We don't get to hear Abraham's inner monologue. We only see that the next day he has muscled through his discomfort, and obeys. He places a skin of water on Hagar’s shoulder. He hands her some bread, and sends her and his first child out into the wilderness, probably to die.
This is the precursor to tomorrow's story in which God instructs Abraham to take his one remaining son up a mountain and offer him as a sacrifice. This time there is no protest.
We watch Abraham and Isaac ascend the mountain together, we see Isaac’s confusion: “Here are the implements for making a sacrifice, but where is the animal?” We watch his painful realization that being the favored son did not spare him the very same fate as his brother Ishmael in the end. One capitulation has led to another. An angel of God calls out to Avraham, pulling him out of his trance of obedience at the last moment, revealing a ram in the thicket to sacrifice in place of Isaac.
But at this point Isaac disappears from the story. They do not walk down the mountain together. And the next reference to Sarah in the text is at her own funeral, from which the rabbis deduce that when she heard that her husband had taken her only miraculous, beloved child up a mountain to slaughter him at God’s command, she died of grief. The sound of the shofar’s staccato moan recalls the sound of Sarah’s anguished heartbreak. Of the heartbreak of every mother whose child was made a sacrifice to forces more powerful than her love.

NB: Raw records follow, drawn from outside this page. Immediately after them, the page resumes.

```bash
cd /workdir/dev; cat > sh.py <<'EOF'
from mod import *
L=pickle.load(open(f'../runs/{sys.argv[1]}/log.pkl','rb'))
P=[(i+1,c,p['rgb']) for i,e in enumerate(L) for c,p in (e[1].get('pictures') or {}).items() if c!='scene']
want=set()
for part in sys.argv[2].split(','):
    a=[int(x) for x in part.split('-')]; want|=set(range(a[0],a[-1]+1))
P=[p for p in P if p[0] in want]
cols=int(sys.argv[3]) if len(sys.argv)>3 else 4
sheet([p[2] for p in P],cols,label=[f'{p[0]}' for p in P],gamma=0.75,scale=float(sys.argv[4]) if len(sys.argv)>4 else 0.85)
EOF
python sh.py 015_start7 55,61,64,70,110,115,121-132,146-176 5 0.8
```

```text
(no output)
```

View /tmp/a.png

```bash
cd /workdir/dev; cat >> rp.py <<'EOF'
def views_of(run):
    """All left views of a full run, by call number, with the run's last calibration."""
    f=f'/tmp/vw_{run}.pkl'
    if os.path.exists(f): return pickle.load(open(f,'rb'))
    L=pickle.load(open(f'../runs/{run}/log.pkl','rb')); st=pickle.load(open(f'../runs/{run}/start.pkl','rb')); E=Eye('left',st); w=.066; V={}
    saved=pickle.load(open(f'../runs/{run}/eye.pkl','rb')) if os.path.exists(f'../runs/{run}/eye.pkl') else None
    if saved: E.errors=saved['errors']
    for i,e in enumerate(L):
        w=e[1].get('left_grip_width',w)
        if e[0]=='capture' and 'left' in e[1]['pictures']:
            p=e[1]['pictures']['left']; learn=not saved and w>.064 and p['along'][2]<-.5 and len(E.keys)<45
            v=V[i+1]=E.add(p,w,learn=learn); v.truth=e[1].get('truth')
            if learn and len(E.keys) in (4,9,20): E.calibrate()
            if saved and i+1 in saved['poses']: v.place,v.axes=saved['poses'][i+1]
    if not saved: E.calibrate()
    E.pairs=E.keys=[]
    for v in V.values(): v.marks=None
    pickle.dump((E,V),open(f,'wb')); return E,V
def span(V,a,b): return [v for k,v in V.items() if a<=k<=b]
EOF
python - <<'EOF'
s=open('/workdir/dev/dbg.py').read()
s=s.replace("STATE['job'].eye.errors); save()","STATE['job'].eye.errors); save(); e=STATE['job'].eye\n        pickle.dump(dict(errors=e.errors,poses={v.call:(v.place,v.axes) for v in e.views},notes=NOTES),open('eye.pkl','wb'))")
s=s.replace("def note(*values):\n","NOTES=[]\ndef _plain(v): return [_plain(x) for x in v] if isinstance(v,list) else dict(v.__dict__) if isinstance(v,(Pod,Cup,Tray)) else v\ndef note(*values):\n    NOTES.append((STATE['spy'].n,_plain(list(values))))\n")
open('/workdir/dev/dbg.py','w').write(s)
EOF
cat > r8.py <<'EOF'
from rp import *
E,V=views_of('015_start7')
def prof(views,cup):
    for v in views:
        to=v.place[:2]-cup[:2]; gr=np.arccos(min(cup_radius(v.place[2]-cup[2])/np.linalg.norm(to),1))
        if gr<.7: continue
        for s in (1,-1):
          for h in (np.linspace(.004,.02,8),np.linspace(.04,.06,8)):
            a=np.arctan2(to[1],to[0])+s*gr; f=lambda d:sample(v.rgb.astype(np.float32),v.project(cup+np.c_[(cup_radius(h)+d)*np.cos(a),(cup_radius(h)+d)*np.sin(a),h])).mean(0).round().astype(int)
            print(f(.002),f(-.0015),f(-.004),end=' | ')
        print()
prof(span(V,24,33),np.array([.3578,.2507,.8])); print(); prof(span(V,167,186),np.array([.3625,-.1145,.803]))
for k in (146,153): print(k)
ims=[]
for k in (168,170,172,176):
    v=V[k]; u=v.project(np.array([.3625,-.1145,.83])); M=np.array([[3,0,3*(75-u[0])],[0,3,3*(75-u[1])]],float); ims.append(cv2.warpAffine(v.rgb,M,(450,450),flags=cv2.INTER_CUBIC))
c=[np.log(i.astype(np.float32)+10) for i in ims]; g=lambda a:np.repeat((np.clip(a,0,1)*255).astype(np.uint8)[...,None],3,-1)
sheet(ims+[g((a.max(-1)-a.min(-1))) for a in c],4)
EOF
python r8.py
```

I’ve talked about heartbreak before on this holiday. Because the theme of Rosh HaShannah is HaYom Harat haOlam, Today the world is born anew! But I have a confession to make (wrong holiday, I know): the excitement and hope that I want to feel on this day has, for years, been eroded by a kind of heartbreak at the state of the world. My sense of hopefulness at the prospect of a fresh start in the new year isn’t gone… it’s just had to make room for heartbreak. Maybe I relate to Sara… I fear that I cannot prevent my children being sacrificed to forces greater than my love… My heartbreak is anticipatory loss and grief: it’s the sense of loss that comes with feeling like the forces contributing to climate change, war, authoritarianism, gun violence, white Christian nationalism, and ecocide are rapacious, unrelenting and will win. And it might not be permanent, but it will do real damage, for a long time.
But.. it is just a feeling. Feelings aren’t truth. They’re real, but they can also be wrong. And I hope to God I’m wrong. So every day I wake up, thank God for my life, and I behave like what I do matters, as a rabbi and mother and citizen, of this country and of this world. That it matters, existentially, that we have spaces to feel buoyed by a tradition whose moral wisdom, spiritual practices, and obsession with justice, have helped shape our people and survive times like these for thousands of years. And I am devoted to that with every ounce of my being. That sits next to my heartbreak.
So, I just want to affirm for anybody who might be feeling similarly, heartbreak is a legitimate emotion to feel, even on this day. Everybody in our story walks away with a broken heart. Maybe the lesson we learn from that is not to silence or deny our heartbreak, but to let it crack us open, to listen to it and to let it be our teacher, so we don’t expand the circle of pain in our heartbreak.
Nitsan Joy Gordon, a leader in the Israeli Palestinian peace building organization, Together Beyond Words, has a phrase, “Pain that is not transformed is transmitted.” What if our test is to transform our heartbreak, so we don’t transmit it?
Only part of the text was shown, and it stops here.